With an optimal mutagenesis method, it should be possible to (i) control the number of mutations per round of mutagenesis and the sequence to be inserted or substituted, (ii) have low wild-type background, and (iii) have flexibility so that different types of mutations—including insertions, deletions, or substitutions—can be obtained. None of the currently available mutagenesis methods satisfies all of these requirements. In order to achieve these characteristics, we developed transposon-directed base-exchange mutagenesis (TDEM), which can substitute up to 11 bases of the target gene with a predetermined sequence of any length into a site selected by the random integration of a transposon (30,31). TDEM introduces a mutation into a single site of the target gene so that the diversity of the mutant library can be easily evaluated. Furthermore, because it can substitute ≥3 bases, TDEM can be used for amino acid scanning mutagenesis using up to 3 consecutive amino acids providing a novel approach for directed evolution.

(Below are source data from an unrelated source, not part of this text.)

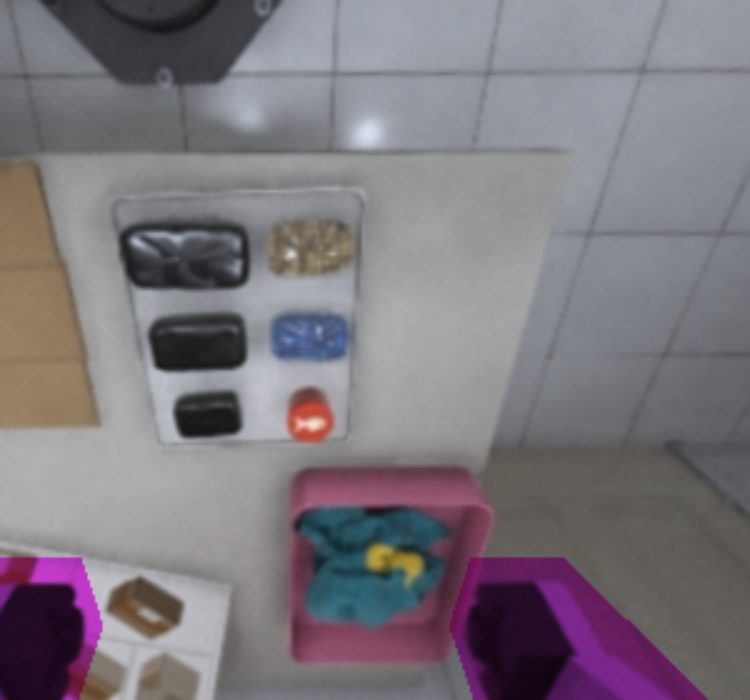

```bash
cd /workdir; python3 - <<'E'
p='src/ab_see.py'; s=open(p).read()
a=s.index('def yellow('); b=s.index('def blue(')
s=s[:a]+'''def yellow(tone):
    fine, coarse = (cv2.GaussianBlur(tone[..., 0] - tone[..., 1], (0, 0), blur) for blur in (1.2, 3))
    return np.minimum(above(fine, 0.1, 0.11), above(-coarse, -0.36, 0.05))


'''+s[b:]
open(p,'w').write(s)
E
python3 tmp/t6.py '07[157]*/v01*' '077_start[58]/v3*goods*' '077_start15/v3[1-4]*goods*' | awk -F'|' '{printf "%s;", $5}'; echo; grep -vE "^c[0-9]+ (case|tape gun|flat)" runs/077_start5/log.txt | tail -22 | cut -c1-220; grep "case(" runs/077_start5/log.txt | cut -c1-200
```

As a proof of principle, we used TDEM to substitute 3 random bases of the target genes lacZα (α fragment of β-galactosidase) and ccdB (controller of cell division protein B) with three bases determined by the mutation insert (MI). In both target genes, we showed that (i) one round of TDEM generates a mutation at a single site with no wild-type background, (ii) TDEM can be used to generate a predetermined 3-base substitution at a random site, and (iii) repeated rounds of TDEM accumulate mutations within the gene. Therefore, TDEM exhibited characteristics of both controlled and random mutagenesis. Thus, we propose that the use of TDEM will dramatically facilitate structural studies and directed evolution of proteins.

Materials and methods

Plasmid constructs and transposons

The pCompact-Kana vector was constructed by ligating an origin of replication with kanamycin resistance gene (Supplementary Figure 1 and Supplementary Table 1). All inserts were cloned into pCompact-Kana, which had been amplified by PCR with primers Kan-up and Ori-lo (Supplementary Table 1) to make a linear plasmid. The detailed methods are in the Supplementary Materials.

Transposition

For TDEM of lacZα (150 bp), transposition was carried out using commercial Tn7 transposase (TnsABC^* transposase; New England Biolabs, Ipswitch, MA, USA) and Mu-transposase (Finnzymes, Espoo, Finland) according to the manufacturers’ protocol. The mixture of Tn7 and Mu transposition reactions was used in order to increase the spectrum of possible mutations. For TDEM of ccdB (300 bp), N-terminally deleted MuA prepared in the laboratory was used in the modified buffers that altered site preference (A: 25 mM Tris-Cl (pH 7.0), 5 mM MgCl₂, 0.05% (v/v) Triton X-100, 10 mM NaCl and 40% (v/v) glycerol; B: same as A without NaCl; C: same as A with 15% (v/v) DMSO; and D: same as A with 10% (v/v) glycerol) (32) and transposition reactions carried out using these buffers were mixed. Tn7 was not used for ccdB mutagenesis because it showed batch to batch variation in enzyme activity. Following transposition, the DNA mixture was electrotransformed into Escherichia coli. The transformants were inoculated into LB broth containing 50 µg/mL kanamycin and 3 µg/mL chloramphenicol and cultured overnight at 37°C with shaking (Excella E24, New Brunswick Scientific, Edison, NJ, USA). All transposition reactions in this study yielded >20,000 transposition events. The plasmid DNA from the pool was harvested and digested with the restriction enzymes that flank the target gene: NcoI/AgeI (New England Biolabs) for lacZα or BsaI (New England Biolabs) for ccdB. The target gene carrying the transposon was purified from agarose gels after electrophoresis, ligated back into the parental vector digested with compatible restriction enzymes and electrotransformed again yielding ~1×107 colonies. This step eliminated plasmids having the transposon in the vector sequence and resulted in a plasmid population with the transposon only in the target gene.